Measuring carcass consumption

Field seasons were conducted on Saunders Island during austral winters in 2011–2012 and 2014–2015. It was never possible to record data blind because our study involved focal animals in the field. All procedures performed in this study involving animals were in accordance with the ethical standards of the IACUC at Boise State University (IACUC Approval Number 006-AC15-001).

We used whole wild male upland goose (Chloephaga picta) and domestic sheep shoulders (Ovis aries, hereafter mutton) obtained from David Pole-Evans as carcasses. Goose carcasses weighed 3820 g (± 100 g, SE; range 2810–4280 g, n = 15), and mutton shoulders weighed an average 2540 g (± 200 g; range 1660–3460 g, n = 8), for a total of 23 carcasses.

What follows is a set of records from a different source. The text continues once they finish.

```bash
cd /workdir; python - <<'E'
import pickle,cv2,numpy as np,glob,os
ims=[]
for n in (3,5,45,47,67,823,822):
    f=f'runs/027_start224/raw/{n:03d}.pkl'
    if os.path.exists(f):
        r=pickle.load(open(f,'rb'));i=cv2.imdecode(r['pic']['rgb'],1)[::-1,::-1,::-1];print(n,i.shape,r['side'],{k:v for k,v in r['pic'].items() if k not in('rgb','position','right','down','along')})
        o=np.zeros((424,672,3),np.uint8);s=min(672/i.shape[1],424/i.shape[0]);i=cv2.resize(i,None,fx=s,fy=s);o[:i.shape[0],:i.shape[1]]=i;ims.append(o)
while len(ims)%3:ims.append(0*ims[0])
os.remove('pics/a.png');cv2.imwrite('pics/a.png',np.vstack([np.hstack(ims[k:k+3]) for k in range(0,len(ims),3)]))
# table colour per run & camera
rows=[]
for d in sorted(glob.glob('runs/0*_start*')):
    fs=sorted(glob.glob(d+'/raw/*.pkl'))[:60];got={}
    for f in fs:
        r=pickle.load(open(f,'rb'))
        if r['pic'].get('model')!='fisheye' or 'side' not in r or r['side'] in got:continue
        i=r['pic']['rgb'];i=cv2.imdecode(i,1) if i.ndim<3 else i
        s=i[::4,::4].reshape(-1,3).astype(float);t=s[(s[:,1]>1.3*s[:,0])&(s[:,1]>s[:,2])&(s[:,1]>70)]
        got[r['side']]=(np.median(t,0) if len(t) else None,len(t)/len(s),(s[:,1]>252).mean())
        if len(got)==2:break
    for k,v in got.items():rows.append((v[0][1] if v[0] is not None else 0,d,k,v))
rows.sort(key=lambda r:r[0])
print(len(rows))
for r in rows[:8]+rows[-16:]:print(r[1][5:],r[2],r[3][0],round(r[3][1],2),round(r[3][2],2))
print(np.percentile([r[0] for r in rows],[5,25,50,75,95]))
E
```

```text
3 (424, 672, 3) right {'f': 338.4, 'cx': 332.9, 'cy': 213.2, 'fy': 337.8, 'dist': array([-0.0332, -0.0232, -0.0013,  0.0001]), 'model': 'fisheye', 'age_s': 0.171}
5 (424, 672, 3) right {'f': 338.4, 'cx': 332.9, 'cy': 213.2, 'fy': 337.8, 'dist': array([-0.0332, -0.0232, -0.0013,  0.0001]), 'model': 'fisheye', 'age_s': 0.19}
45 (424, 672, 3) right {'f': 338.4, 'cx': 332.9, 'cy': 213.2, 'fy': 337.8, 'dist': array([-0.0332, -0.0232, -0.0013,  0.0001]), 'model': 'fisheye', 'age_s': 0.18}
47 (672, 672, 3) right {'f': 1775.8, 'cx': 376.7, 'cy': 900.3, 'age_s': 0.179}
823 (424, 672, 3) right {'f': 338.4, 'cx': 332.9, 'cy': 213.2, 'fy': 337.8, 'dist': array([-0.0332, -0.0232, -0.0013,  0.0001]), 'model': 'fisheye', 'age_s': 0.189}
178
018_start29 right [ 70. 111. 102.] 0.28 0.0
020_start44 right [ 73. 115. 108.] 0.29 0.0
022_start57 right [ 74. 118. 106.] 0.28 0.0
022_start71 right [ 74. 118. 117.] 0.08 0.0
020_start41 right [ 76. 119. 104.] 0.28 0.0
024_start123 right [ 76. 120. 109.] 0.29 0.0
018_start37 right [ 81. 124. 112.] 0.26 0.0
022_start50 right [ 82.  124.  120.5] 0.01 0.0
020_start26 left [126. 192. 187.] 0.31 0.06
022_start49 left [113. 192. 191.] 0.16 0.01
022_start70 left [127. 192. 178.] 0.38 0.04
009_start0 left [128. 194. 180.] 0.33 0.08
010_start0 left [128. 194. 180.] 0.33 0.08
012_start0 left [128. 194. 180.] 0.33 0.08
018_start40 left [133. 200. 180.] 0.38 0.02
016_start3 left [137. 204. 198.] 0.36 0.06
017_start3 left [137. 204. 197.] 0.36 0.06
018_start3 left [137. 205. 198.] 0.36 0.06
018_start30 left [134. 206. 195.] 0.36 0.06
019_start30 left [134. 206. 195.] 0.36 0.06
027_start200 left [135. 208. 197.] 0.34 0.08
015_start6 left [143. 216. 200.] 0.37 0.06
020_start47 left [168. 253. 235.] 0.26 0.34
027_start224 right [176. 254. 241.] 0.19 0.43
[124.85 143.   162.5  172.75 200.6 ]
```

A single carcass was weighed on a digital hanging scale and placed in a field at approximately 13 h00 each day, with at least 48 h between trials. Carcasses were placed on the ground 5 m from a blind, and mutton shoulders were staked down (these quickly became light enough for birds to carry out of view). The carcass was then weighed every 5 min with a digital scale, starting from the placement of the carcass within reach of the birds until sequential readings indicated that food was no longer being removed (< 20 g removed between intervals for three sequential measurements). Observations for all carcasses averaged 105 min (± 44 min, SD).

The age and time of arrival for each bird that visited the carcass were recorded. The disturbance created by weighing the carcass every 5 min appeared minimal, with birds returning to feed < 5 s after the carcass was weighed, and most remaining within 0.5 m of the experimenter during the weighing procedure. The possibility existed that “braver” or more disturbance-tolerant individuals would then gain preferential access to the carcasses following each weighing step. This was judged to be not detrimental to the data collection because the focus of this study was group-feeding effects rather than individual feeding. Each time the carcass was weighed, the number and ages of birds actively feeding were documented, as well as those not feeding but within 30 m. Striated caracaras are large, dark-colored birds that are easy to pick out against the landscape, and any birds not within 30 m of the carcass were ignored as they were unlikely to be participating in the group. Vocalizing birds were also identified and noted coincidentally by the observer with a band number if applicable and an age class.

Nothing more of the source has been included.